Disclaimer to the On-line Edition
This Manual has been designed for use in the NICU at London Health Sciences Centre (LHSC), London, Ontario, Canada, and represents clinical practice at this institution. The information contained within the Manual may not be applicable to other centres. If users of this Manual are not familiar with a drug, it is recommended that the official monograph be consulted before it is prescribed and administered. Any user of this information is advised that the contributors, Editor and LHSC are not responsible for any errors or omissions, and / or any consequences arising from the use of the information in this Manual.

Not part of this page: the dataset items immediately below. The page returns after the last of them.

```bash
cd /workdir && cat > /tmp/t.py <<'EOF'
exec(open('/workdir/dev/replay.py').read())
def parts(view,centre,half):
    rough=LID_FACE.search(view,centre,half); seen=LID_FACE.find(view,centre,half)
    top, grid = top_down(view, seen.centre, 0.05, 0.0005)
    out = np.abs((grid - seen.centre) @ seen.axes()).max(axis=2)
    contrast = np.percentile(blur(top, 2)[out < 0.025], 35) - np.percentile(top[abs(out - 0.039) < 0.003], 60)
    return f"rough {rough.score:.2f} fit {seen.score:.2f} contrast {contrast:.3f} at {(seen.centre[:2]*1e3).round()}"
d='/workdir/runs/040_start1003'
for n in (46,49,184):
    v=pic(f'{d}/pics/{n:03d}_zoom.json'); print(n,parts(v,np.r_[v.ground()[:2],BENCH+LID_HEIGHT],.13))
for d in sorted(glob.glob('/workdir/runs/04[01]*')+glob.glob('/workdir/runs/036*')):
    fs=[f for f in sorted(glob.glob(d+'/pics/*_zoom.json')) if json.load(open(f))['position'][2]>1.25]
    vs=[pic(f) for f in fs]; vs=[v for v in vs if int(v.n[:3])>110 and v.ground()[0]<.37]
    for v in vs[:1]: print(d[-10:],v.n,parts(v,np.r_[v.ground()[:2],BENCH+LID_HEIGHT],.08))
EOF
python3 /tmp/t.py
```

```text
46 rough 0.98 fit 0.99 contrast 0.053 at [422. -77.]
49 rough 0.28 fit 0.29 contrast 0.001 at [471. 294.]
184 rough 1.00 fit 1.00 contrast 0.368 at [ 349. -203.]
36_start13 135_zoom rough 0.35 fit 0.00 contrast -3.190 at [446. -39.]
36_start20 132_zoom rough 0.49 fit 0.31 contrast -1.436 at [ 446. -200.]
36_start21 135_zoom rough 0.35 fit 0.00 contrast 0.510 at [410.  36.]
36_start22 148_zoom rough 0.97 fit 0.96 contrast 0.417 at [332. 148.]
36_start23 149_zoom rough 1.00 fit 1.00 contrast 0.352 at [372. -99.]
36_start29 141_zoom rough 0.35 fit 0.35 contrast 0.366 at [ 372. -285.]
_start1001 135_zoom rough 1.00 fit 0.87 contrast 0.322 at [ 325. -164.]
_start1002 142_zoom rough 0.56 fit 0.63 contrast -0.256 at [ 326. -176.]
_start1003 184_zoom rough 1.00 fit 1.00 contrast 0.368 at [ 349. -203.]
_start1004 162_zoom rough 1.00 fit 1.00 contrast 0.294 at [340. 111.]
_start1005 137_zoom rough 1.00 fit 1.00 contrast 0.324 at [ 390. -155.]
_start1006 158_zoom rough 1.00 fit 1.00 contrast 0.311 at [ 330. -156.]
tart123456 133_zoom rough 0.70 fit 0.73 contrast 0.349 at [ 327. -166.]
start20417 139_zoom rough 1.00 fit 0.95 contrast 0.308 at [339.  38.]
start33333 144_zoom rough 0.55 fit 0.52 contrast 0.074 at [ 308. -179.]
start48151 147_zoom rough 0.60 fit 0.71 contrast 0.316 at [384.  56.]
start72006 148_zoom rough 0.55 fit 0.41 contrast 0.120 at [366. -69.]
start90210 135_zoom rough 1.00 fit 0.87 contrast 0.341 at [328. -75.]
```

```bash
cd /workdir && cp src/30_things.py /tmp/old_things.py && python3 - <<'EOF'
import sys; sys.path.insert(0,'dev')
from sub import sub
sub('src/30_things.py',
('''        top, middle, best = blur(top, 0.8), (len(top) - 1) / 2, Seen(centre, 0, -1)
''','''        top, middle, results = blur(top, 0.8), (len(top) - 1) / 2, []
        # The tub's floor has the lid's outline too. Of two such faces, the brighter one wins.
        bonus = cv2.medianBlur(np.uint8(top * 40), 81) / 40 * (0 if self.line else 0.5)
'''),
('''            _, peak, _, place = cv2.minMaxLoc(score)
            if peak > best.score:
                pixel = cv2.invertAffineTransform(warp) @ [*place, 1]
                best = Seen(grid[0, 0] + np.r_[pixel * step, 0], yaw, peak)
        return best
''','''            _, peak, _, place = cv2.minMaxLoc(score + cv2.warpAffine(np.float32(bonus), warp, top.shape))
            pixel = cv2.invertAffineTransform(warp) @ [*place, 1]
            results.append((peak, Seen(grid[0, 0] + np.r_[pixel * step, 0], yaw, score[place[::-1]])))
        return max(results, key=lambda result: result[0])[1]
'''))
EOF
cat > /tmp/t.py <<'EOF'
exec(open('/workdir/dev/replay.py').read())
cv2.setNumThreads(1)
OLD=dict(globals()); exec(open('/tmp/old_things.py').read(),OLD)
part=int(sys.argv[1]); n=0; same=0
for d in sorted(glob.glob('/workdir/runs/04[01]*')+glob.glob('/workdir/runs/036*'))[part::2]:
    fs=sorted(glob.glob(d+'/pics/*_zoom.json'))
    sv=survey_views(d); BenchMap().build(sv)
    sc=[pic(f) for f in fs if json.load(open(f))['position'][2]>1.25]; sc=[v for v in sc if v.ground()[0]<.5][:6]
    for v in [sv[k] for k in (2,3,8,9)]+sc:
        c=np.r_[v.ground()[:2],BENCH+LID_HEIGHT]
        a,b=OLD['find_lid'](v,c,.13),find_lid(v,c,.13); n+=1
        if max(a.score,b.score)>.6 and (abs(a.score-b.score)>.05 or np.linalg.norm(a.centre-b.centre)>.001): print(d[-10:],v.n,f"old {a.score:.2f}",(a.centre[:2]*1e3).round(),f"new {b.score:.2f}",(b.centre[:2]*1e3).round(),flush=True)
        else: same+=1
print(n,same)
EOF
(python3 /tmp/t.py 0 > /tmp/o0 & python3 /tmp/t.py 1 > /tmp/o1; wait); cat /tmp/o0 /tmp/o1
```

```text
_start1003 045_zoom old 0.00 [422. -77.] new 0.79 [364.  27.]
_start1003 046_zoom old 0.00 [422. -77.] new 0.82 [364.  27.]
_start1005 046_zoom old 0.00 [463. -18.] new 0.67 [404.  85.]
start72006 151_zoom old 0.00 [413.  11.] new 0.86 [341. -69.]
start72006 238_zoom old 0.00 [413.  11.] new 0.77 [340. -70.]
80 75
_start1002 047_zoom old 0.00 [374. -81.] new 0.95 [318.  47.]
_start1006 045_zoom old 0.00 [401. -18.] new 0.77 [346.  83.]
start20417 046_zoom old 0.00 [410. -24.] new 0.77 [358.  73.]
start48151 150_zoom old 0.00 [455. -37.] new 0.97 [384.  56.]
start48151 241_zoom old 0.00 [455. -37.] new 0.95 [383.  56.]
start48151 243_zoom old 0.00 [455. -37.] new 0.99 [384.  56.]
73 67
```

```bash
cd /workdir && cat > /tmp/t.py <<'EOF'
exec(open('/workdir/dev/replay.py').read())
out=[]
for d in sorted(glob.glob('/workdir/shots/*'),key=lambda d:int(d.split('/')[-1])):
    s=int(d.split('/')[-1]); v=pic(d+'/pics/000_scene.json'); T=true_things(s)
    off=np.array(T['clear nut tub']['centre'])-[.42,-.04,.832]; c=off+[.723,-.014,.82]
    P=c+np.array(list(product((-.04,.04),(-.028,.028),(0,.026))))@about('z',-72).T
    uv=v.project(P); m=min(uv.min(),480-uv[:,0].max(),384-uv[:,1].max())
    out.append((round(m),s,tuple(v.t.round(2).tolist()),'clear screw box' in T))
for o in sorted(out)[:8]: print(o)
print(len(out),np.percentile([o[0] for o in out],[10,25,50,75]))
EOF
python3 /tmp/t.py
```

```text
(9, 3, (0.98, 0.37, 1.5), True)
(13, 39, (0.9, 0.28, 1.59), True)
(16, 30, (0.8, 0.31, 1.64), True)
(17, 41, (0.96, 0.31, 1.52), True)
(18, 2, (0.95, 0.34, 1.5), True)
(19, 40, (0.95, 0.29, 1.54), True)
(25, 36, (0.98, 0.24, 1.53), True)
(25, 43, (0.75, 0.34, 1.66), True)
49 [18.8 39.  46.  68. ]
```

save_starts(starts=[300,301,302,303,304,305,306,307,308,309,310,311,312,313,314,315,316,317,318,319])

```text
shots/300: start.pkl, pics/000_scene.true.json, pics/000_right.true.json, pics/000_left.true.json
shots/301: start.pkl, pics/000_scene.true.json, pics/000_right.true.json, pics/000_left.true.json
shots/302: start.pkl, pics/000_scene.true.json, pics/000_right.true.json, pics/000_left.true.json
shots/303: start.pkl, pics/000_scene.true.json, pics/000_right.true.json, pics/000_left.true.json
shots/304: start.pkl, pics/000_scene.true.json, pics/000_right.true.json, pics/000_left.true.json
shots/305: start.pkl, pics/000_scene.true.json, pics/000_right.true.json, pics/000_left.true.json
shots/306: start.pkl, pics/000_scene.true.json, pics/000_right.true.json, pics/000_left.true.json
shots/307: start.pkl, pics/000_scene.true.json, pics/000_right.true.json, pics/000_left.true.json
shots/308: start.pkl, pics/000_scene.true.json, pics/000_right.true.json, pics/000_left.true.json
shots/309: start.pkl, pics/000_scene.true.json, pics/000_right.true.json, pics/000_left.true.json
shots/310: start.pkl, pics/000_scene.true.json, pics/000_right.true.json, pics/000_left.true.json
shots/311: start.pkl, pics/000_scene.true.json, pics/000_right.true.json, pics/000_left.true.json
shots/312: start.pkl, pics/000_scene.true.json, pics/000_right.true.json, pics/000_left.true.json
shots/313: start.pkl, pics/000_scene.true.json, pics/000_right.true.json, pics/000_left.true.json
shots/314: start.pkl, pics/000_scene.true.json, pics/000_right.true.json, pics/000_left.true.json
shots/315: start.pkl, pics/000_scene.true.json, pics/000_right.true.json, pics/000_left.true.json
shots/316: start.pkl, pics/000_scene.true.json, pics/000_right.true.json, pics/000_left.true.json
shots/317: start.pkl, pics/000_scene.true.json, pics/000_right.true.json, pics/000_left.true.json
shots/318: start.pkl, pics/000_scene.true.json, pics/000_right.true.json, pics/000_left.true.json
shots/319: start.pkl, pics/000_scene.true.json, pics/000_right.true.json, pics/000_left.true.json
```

  • naloxone is indicated for the reversal of severe respiratory depression that is caused by narcotics. It is effective against natural (eg. morphine) and synthetic (eg. meperidine, fentanyl) narcotics; it is NOT effective against barbiturates, tranquilizers, non-narcotic anaesthetics or sedatives.
  • naloxone has also been studied experimentally in the treatment of septic shock.


  • naloxone is essentially a pure opiate antagonist with little or no agonist (morphine-like) activity.
  • metabolized primarily in the liver
  • rapidly inactivated following oral administration, therefore very large doses are required if naloxone is given orally.
  • onset of actionIV:1 to 2 minutes
     SC,IM:2 to 5 minutes
  • naloxone's duration of action is 45 minutes to 4 hours; this is usually shorter than that of the narcotic. Thus, the effects of the narcotic may return as the effects of naloxone wear off, and repeated doses of naloxone may be required.

Side Effects

  • abrupt reversal of narcotic depression may result in vomiting, sweating, tachycardia, hypertension, tremors, agitation and irritability.


  • infants must be kept under continuous surveillance
  • monitor respiratory rate, blood pressure, signs of irritability/agitation
  • note that repeated doses of naloxone may be required (see Pharmacology)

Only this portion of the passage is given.